The Amazing Audio EngineHuzzah! I’m announcing a new project which will be launching over the next couple of months.

It’s called The Amazing Audio Engine, and it represents the product of years of experience with iOS audio. It’s a sophisticated iOS audio engine that lets developers skip the Core Audio learning curve, and get on with writing great software.

The tech behind this is what drives Loopy and Loopy HD, as well as the in-development Audiobus app.

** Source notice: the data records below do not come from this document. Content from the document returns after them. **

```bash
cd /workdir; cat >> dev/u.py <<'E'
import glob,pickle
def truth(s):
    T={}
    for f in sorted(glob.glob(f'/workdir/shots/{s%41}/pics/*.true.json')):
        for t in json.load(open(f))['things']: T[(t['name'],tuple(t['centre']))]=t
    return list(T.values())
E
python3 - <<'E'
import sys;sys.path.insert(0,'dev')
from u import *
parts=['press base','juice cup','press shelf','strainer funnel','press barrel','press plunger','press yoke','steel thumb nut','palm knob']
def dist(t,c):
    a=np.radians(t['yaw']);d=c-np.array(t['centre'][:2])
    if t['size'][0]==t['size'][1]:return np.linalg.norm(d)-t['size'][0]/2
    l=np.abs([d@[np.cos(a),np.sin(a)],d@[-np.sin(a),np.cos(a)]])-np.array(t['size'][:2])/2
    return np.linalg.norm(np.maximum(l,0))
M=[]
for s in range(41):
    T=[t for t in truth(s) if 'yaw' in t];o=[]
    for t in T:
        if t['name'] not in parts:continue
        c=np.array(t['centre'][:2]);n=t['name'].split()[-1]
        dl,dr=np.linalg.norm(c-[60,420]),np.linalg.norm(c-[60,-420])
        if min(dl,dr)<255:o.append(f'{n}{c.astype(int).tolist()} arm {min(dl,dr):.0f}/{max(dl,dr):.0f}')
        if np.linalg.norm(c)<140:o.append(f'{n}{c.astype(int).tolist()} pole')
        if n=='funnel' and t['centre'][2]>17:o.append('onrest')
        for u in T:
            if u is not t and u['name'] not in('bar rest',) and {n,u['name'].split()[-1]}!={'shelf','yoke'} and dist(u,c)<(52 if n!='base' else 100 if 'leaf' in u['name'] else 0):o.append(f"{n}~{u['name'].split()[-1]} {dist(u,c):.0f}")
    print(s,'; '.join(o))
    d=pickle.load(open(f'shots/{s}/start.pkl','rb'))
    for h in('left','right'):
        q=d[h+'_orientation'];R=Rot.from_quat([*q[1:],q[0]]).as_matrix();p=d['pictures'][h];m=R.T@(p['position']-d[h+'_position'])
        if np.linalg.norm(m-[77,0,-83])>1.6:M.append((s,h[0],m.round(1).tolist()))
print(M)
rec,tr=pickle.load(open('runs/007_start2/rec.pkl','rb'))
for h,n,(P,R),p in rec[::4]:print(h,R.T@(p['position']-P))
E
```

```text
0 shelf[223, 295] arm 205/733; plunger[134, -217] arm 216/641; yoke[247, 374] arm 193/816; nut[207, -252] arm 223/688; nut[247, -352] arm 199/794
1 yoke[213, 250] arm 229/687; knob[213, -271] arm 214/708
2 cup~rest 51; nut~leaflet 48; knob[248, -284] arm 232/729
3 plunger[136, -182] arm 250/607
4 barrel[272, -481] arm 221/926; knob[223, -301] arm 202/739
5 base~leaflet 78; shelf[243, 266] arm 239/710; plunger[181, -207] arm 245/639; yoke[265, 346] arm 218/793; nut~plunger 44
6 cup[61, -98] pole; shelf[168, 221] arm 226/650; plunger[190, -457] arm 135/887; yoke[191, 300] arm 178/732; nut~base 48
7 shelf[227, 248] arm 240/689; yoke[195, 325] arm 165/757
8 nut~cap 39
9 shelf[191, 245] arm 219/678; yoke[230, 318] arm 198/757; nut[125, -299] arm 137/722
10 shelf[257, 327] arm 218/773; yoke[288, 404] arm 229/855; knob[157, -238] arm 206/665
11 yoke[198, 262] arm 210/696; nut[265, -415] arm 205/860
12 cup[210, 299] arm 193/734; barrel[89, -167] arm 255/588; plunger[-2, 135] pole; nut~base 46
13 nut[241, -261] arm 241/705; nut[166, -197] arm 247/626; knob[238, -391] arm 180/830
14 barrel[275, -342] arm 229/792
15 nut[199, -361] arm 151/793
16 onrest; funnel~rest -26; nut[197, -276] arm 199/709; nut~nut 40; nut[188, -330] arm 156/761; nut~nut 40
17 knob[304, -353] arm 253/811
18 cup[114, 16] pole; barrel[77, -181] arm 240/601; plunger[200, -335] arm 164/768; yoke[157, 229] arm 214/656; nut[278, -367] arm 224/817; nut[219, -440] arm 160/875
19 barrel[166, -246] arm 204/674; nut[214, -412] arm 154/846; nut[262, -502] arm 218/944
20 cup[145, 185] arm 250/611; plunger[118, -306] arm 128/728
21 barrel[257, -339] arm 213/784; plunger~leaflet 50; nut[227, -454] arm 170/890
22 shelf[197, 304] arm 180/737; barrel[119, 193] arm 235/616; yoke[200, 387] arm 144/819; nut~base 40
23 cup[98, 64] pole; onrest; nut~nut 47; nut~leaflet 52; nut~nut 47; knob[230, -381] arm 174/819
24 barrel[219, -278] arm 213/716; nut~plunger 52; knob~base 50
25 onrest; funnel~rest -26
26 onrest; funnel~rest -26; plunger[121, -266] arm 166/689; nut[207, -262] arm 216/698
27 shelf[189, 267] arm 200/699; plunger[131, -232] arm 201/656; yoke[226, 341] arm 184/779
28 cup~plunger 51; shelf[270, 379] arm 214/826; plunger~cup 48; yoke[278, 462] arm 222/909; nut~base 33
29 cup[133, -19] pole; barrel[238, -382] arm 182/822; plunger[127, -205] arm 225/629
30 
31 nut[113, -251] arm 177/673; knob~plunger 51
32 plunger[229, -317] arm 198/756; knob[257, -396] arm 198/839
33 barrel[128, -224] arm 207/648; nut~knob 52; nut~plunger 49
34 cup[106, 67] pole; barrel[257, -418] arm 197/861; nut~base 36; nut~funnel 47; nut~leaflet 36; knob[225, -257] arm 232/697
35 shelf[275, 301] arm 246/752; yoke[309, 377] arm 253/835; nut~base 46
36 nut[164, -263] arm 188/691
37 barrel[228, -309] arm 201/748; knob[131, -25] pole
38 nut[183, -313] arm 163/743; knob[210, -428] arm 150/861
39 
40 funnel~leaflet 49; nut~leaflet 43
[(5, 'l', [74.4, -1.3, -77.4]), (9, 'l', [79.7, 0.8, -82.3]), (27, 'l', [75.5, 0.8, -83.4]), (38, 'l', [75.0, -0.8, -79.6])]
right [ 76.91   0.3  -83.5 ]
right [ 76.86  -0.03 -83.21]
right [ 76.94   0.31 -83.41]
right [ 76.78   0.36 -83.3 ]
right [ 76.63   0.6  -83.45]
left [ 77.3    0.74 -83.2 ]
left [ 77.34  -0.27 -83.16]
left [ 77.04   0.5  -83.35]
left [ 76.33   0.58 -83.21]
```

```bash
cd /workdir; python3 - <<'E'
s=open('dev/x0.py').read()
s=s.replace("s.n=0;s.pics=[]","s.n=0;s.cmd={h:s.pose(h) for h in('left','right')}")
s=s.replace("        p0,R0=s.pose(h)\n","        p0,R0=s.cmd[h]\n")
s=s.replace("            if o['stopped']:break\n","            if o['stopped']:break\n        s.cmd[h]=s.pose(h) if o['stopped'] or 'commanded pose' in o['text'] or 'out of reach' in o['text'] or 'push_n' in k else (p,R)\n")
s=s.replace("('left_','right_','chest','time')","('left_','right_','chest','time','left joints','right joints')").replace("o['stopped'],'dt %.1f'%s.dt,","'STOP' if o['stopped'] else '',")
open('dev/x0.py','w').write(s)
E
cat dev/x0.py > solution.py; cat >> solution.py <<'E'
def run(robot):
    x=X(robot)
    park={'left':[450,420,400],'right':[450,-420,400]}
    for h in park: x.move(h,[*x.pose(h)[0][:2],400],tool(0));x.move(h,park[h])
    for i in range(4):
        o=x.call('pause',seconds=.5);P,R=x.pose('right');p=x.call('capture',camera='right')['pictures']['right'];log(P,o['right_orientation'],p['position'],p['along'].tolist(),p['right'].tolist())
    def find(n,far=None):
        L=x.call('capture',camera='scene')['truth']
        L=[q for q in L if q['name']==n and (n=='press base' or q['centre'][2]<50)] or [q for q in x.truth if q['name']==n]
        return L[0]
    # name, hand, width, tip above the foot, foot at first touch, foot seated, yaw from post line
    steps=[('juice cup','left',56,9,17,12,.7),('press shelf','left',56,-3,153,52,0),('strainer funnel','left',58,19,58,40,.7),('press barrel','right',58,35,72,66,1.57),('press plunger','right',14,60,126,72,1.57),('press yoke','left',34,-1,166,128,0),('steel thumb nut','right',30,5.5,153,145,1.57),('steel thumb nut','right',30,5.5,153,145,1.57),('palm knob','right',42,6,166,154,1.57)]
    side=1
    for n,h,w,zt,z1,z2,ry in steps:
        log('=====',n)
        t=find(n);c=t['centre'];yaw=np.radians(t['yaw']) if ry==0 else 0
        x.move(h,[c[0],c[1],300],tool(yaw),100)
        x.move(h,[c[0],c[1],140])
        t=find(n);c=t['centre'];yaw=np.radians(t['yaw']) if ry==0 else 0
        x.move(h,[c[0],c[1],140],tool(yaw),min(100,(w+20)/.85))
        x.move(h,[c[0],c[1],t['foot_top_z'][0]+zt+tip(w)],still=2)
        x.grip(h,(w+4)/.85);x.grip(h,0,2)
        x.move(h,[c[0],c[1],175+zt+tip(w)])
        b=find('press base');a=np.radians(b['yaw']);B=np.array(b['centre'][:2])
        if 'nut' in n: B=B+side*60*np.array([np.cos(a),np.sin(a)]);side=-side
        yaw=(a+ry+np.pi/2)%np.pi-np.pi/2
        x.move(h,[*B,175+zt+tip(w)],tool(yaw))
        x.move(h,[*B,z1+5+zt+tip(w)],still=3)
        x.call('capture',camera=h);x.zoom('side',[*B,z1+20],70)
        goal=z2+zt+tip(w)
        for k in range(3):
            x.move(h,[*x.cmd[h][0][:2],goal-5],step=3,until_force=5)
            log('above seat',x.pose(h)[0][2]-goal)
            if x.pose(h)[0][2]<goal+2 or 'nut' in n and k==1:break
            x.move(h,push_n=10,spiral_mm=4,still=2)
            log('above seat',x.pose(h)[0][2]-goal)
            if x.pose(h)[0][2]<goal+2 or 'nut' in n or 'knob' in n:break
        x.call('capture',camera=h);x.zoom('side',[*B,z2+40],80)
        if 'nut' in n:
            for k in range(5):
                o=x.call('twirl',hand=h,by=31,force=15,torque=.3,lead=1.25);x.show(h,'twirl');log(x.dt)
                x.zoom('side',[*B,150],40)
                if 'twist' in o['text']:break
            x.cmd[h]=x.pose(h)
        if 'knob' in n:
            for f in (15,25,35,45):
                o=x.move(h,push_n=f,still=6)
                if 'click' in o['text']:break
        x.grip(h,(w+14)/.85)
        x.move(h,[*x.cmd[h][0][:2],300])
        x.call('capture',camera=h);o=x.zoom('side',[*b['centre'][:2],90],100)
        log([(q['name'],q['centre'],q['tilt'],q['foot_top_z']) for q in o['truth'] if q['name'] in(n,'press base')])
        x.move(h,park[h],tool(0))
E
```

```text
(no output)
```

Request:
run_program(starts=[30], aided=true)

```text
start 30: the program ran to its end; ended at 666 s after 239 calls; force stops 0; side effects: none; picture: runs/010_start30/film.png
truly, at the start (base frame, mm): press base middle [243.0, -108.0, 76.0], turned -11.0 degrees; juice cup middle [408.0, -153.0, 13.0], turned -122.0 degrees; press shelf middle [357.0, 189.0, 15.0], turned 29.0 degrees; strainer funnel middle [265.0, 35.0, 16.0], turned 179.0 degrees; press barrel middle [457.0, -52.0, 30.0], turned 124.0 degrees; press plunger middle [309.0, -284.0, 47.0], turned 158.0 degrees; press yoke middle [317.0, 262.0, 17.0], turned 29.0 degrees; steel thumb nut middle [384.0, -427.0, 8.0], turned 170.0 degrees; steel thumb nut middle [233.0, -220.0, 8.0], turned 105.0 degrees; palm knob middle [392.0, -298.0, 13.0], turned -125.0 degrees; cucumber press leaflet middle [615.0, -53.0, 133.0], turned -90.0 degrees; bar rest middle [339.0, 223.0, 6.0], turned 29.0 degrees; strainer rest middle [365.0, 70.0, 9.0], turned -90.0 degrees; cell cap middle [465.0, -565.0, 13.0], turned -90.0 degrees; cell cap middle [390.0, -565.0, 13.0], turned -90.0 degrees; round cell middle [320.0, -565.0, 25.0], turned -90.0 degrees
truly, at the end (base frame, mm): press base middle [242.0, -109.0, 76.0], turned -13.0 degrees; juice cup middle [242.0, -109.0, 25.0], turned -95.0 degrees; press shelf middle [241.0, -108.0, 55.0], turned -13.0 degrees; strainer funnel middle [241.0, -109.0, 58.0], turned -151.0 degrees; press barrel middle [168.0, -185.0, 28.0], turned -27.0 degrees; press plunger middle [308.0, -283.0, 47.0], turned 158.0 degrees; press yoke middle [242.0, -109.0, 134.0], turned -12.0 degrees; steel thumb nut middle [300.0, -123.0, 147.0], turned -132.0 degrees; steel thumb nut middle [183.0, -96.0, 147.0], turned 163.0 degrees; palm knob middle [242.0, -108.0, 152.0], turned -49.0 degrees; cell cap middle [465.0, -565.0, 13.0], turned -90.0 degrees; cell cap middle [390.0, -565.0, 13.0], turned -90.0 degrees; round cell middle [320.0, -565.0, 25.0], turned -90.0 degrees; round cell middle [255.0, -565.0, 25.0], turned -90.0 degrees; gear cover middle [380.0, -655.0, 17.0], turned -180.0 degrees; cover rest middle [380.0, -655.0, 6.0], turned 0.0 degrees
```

Subscribe at theamazingaudioengine.com to be kept in the loop as it approaches launch time.

Some of the features:

  • Automatic mixing of multiple audio signals with per-channel volume and pan controls.
  • Built-in support for audio filtering and effects, including the ability to form complex filter chains, constructing channel groups, or even whole trees of groups, and filtering them as one composite signal.
  • Built-in support for audio input, including optional use of the Voice Processing IO unit, for automatic echo removal – great for VoIP.
  • Record or monitor the output of the whole audio system, for in-app session recording, or get the output of one channel, or any group of channels in the processing tree.
  • Support for any audio format (AudioStreamBasicDescription) that the hardware supports: Interleaved, non-interleaved, mono, stereo, 44.1kHz or any other supported sample rate, 16-bit, 8.24 fixed floating-point – whatever you need for your project.
  • Very light, efficient engine, designed from the ground up for speed. All Core Audio code is pure C; no Objective- C or BSD calls, no locks, no memory allocation.
  • Efficient mixing of input signals, using Apple’s MultiChannelMixer.
  • Fast, lock-free synchronisation mechanism, enabling developers to send messages to the main thread from the Core Audio context, and vice versa, without locking or memory allocation from the Core Audio thread. Message sending from the main thread is two-way, and can be asynchronous, with a response block, or synchronous.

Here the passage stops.